It will be interested to see were they go with that. Obviously the whole movie won't take place in the real world. Maybe inter-cutting between the real world and the grid?
 
Indeed. Wasn't that pretty much the only reason he was in Legacy int he first place?

I do hope we'll see a new grid though. The one from Legacy was created with the incredible high technology of the late 1980s, so I think the modern interneted, wified, smartphoned series of tubes of the mid 2010s would be real fun to explore!

Mark


Totally agree...like how would a "cloud program" exist in a way we could visualize (where the old programs seem to travel in the computer system....this would be like a literally web!).



Also (for others complaining), I actually liked Sam Flynn's character...he actually made sense. Being a rich kid with no dad, he lives a reckless lifestyle...but being a Flynn, is smart enough to understand computers. It makes A LOT of sense that he can kick butt in the virtual world. He might need a "fun" sidekick to add some more humor to the movie...
 
It will be interested to see were they go with that. Obviously the whole movie won't take place in the real world. Maybe inter-cutting between the real world and the grid?
I hope they don't do that. The appeal of the Tron franchise is the grid. While I'm interested in seeing how Quorra adjusts to the real world, that shouldn't be the focus on any level. See some of it in the beginning of the film and then delve back into the grid.

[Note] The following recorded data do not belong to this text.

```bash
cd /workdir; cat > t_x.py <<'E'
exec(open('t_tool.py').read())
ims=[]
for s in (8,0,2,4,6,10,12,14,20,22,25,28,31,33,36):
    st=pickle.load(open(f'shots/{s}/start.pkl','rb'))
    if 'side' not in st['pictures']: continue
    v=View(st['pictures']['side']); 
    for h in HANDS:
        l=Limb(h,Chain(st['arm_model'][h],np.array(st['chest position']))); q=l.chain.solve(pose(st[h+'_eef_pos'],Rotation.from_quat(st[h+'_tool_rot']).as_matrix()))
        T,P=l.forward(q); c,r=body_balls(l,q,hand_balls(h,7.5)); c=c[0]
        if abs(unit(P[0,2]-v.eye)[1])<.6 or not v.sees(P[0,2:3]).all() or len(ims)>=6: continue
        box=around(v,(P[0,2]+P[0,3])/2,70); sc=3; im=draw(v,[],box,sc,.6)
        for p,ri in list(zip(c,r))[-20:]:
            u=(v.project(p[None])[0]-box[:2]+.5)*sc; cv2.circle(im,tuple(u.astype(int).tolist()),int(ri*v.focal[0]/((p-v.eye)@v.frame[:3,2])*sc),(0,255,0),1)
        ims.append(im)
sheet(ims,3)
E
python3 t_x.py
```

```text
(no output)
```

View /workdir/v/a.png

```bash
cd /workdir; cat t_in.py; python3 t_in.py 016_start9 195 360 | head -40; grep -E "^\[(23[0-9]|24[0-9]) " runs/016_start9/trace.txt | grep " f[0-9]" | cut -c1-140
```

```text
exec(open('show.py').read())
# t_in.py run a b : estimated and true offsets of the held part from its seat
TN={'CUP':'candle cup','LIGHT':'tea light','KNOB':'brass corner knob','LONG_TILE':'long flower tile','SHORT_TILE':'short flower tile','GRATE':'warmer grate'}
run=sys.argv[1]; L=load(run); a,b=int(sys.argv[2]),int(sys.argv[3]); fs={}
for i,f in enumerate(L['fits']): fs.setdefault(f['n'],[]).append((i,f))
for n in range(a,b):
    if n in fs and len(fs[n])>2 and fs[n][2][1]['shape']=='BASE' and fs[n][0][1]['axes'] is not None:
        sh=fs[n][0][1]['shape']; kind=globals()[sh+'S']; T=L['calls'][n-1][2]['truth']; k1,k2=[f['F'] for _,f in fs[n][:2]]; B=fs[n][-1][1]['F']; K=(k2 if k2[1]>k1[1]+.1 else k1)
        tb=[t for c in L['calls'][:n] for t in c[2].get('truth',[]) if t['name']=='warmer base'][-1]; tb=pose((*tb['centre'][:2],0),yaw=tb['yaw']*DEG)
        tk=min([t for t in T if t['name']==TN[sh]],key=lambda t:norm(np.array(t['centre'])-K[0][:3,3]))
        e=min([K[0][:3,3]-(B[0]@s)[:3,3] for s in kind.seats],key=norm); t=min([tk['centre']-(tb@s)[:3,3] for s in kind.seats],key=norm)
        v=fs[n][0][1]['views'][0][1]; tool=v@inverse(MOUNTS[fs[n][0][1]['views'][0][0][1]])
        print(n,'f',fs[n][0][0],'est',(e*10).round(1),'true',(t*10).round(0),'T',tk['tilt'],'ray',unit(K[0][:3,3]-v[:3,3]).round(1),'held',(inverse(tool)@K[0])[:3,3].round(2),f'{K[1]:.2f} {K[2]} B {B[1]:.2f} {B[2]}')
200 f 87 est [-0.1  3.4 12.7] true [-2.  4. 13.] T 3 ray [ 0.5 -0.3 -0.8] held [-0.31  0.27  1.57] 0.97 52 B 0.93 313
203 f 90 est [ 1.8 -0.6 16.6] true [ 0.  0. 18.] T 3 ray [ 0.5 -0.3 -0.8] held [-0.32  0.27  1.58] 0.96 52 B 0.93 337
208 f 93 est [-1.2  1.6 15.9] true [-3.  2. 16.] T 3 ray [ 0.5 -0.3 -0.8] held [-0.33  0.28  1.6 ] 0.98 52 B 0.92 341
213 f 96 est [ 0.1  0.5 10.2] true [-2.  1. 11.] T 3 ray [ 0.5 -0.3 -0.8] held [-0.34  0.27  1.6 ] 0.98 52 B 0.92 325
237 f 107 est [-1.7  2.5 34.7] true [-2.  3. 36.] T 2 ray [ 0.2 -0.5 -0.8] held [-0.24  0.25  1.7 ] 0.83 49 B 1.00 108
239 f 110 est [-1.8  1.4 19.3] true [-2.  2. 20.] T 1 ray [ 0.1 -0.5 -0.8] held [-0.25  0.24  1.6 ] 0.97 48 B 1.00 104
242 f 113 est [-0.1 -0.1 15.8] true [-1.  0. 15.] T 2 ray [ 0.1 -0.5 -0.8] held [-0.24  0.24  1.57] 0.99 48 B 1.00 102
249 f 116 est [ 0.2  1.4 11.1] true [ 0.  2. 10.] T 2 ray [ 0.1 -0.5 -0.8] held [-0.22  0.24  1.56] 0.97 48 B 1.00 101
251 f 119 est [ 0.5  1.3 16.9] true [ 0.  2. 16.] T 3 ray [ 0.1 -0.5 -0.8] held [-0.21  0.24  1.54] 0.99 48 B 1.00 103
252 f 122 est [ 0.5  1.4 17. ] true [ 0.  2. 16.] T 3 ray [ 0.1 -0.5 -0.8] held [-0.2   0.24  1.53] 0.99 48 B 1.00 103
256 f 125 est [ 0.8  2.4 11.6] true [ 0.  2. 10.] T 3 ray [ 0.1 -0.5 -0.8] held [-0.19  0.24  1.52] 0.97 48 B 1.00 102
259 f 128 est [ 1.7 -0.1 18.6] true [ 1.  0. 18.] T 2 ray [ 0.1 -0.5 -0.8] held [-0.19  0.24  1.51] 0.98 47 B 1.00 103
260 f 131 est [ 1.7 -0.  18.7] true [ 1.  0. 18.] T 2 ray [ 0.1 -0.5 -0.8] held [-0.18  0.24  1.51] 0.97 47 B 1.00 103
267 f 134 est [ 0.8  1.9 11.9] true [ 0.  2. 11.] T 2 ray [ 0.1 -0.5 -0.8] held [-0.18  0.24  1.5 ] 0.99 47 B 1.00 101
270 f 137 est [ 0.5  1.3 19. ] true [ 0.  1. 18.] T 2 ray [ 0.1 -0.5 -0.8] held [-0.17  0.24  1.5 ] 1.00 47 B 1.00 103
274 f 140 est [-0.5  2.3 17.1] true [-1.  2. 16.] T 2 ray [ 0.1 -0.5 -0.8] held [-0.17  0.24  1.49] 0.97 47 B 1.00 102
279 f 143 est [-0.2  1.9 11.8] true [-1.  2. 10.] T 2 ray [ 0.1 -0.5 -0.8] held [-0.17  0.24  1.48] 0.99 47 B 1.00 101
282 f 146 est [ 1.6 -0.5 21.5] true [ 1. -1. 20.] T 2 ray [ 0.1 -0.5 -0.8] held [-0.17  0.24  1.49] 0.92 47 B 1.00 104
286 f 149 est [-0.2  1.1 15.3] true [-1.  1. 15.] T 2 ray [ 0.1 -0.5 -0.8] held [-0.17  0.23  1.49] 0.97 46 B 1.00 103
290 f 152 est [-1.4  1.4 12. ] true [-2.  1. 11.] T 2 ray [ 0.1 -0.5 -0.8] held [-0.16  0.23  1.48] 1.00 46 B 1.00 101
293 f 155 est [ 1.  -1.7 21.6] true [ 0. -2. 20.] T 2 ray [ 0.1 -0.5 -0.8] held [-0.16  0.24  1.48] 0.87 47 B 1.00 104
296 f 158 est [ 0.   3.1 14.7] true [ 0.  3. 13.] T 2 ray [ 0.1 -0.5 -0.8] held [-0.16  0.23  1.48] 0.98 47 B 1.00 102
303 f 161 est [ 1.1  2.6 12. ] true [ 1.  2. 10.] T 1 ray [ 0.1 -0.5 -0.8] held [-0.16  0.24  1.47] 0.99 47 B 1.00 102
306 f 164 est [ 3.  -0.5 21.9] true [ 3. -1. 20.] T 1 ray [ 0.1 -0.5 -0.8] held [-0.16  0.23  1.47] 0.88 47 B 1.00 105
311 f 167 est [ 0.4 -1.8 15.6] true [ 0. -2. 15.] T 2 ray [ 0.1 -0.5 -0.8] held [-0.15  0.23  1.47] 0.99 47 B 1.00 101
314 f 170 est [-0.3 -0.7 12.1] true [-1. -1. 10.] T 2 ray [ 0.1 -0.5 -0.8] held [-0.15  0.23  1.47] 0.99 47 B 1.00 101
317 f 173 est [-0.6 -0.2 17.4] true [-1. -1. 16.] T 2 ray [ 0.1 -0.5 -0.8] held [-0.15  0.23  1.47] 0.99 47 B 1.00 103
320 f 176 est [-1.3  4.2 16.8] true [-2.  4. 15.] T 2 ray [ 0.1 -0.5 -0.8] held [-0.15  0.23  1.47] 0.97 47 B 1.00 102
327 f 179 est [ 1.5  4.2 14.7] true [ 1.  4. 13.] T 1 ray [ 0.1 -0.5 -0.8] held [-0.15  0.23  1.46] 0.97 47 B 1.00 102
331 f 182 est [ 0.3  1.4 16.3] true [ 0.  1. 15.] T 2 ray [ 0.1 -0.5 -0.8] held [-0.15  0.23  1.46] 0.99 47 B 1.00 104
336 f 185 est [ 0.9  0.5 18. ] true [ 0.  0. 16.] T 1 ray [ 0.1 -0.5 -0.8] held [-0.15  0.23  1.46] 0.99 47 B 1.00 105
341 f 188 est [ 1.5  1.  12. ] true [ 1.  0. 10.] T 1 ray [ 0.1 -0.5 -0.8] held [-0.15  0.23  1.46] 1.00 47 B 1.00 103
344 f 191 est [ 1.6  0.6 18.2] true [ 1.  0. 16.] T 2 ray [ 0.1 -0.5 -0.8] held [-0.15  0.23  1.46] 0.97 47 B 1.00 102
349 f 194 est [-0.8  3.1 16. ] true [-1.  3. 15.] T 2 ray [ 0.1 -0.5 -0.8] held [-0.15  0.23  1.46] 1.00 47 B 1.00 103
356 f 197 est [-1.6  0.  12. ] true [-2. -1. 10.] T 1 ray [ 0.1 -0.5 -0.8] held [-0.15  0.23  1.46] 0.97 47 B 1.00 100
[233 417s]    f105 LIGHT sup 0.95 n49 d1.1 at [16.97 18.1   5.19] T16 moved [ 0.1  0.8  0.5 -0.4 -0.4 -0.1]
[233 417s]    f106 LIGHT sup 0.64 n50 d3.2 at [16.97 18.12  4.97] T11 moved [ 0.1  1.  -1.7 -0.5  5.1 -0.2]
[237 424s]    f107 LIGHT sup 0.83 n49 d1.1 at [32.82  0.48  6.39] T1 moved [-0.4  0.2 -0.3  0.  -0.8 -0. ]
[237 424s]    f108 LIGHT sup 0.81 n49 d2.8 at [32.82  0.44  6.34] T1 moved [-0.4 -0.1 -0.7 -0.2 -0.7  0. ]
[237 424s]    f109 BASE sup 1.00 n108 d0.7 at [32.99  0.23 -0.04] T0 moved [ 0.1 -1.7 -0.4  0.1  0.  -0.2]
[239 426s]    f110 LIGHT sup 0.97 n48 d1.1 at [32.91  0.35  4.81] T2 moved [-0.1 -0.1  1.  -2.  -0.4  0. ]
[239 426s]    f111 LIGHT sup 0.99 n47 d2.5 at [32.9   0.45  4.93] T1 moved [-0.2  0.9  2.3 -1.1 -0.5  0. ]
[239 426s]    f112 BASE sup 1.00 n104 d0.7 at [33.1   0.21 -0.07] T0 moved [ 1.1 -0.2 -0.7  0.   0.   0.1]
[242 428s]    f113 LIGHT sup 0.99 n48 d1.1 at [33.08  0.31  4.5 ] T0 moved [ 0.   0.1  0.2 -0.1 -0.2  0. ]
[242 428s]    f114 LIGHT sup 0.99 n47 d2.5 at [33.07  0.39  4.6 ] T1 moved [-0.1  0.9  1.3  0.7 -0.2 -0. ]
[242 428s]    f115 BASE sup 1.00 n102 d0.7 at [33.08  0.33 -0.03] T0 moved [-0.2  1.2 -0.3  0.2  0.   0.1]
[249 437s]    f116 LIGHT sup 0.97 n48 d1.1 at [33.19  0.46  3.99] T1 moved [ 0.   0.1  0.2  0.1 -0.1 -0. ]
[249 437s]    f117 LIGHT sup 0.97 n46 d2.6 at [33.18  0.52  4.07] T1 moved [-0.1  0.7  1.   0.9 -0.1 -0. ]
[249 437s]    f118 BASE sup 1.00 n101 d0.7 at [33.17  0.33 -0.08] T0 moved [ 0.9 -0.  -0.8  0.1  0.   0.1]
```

He might need a "fun" sidekick to add some more humor to the movie...
Perhaps Beck somehow survives Tron: Uprising to help out?
 
I don't disagree with that. My point is, I am not sure if they put much thought into that ending. The only real arc is for her to return to the grid. If they go back to the grid without her, it makes the last movie kind of pointless.

Maybe she becomes a user herself. With a her own program that represents her.
 
I'm guessing we could see Sam and Quorra in the real world at the start of the film doing whatever it is that is supposed to "transform" humanity, and then whatever plan the Dillinger's are attempting to execute (based on their little next conversation in one of the viral videos) perhaps affects the Grid and the two of them have to go back. Remember we saw Rinzler switch his colours from orange back to Blue implying that he finally remembered he was Tron. We also saw Alan recruit Ram who was behind the Flynn Lives campaign in the Tron'Verse. I wouldn't mind if Beck was the second Tron or whatever since that is is what Tron is training him to be in the series (I've not been watching fully so pardon me if I got that incorrect). I really can't wait until we start getting plot details. The script for Legacy went through several drafts before Disney finally green lit something they were happy with so I kind of expect the same sort of process to happen with this one. Only difference is that now that they have the seeds of potential ideas to play around with now.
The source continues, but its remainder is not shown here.